Ben, örgütlü mücadeleye inanan bir kişiyim. Sendikalar bu sürecin içine girmediyse/giremediyse bunun nedenini kendilerine sormak zorundadır. Toplumsal muhalefetten kopuk bir sendikacılık, bırakın halkı, tabanından bile yanıt alamamaktadır. Sendikal Platform, artık bu soruları kendine sorup ya kendine çekidüzen vermeli ya da artık defteri kapatmalıdır.
Pratik göstermiştir ki; deneyimlediğimiz eylemlerde kimin konuşmacı olacağı her zaman büyük tartışmalara sebebiyet vermiştir. Daha çok yakın bir tarihte; 22 Ocak Afrika Gazetesi saldırılarından sonra Meclis civarında düzenlenen eylemde, kürsüde kimin konuşacağı ile ilgili tartışmalar kopmuş, Şener Levent’in gazeteden eyleme katılmasıyla tartışmalar ciddi oranda büyümüştü. Nitekim konuşma falan da yapılmadan eylem sona erdirilmişti.

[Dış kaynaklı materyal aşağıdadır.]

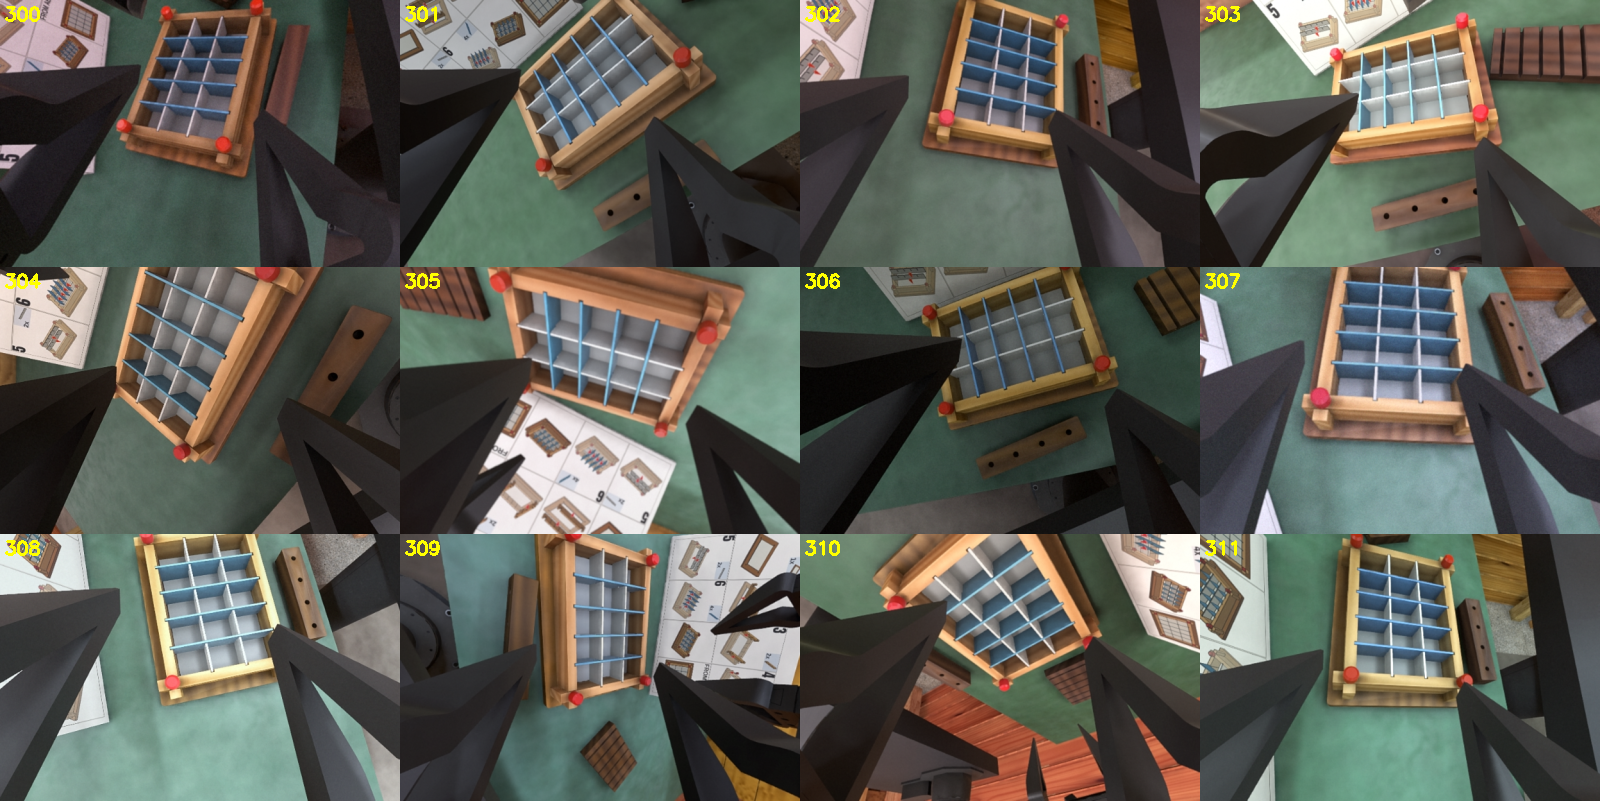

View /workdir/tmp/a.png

Bugün ise durum çok farklıydı. Kürsü herkese açıktı. Konuşmak isteyen her birey çıkıp, düşüncelerini özgürce dile getirdi. Küçük hesaplarla kim daha çok prim yapacak, kim bir sonraki dönem meclise girecek gailesi olmayan sıradan insanlar, diledikleri gibi konuştular. En çok da, trafikte hayatını kaybeden insanlarımızın aileleri ve yakınları konuştu. Onlar konuştu; karşılarındaki insanlar acılarını hissetti.
Konuşmalar sırasında, dikkat çeken en önemli şeylerden birkaçı ise, “o koltuklarda bizim sayemizde oturuyorsunuz”, “Bu lüks yaşamı size bir veriyoruz. Gözümüz açıldı, bizden korkun” ve “Türkiye’den para dilenen devlet istemiyoruz” sözleriydi.
Kişisel olarak bir de, “doğum günüm 29 Kasım’dı” dedi genç bir kadın… “Artık doğum günümü kutlamıyorum” dağ yolunda gerçekleşen trafik çarpışmasını işaret ederek…
***
Evet, eylemin eksik birçok tarafı vardı. Belirgin bir liderlik zafiyeti, eylemin akışı sırasında sıkıntılar ortaya çıkardı. Eylemciler önce Terminal’den yukarı doğru yürüdü, sonra tekrardan eylem alanına geldi. Saat 18.00’de başlaması beklenen eylem, “geleneksel Kıbrıs saati”ne ters orantılı olarak 6’ya 10 kala başladı. Bunu eylemi organize eden arkadaşların heyecanına veriyorum.
Eylem sırasında telefonlarımızda bulunan internetin aniden kesildiğine şahit olduk. Çok yoğun kalabalıkların olduğu ortamlarda bu tür şeylerin yaşandığını bilmekle beraber, kürsüden yapılan duyuruda internetin bilinçli olarak kesildiği duyuruldu. Net bilgim olmadığı için bu konuyla ilgili daha fazla yorum yapamıyorum.
***
Uzun lafın kısası; bir süredir herhangi bir olaya doğru dürüst tepki vermeyi organize edemeyen Kıbrıs’ın kuzey yarısında yaşayan halk, -eylemde de söyledikleri gibi- “uyandıklarını” düzenlenen eylemle duyurdu. Bu hareket başarıya ulaşır mı ulaşmaz mı süreç gösterir pek tabii ancak halk sonunda illaki kazanacaktır! İllaki…
Sıcağı sıcağına hızlı bir değerlendirme yapmak istedim. Eminim, ilerleyen günlerde bu sayfalardan daha detaylı değerlendirmeler de yapılacaktır.
İyi akşamlar sayın okuyucu. İllaki kazanacağız… Öyle ya da böyle!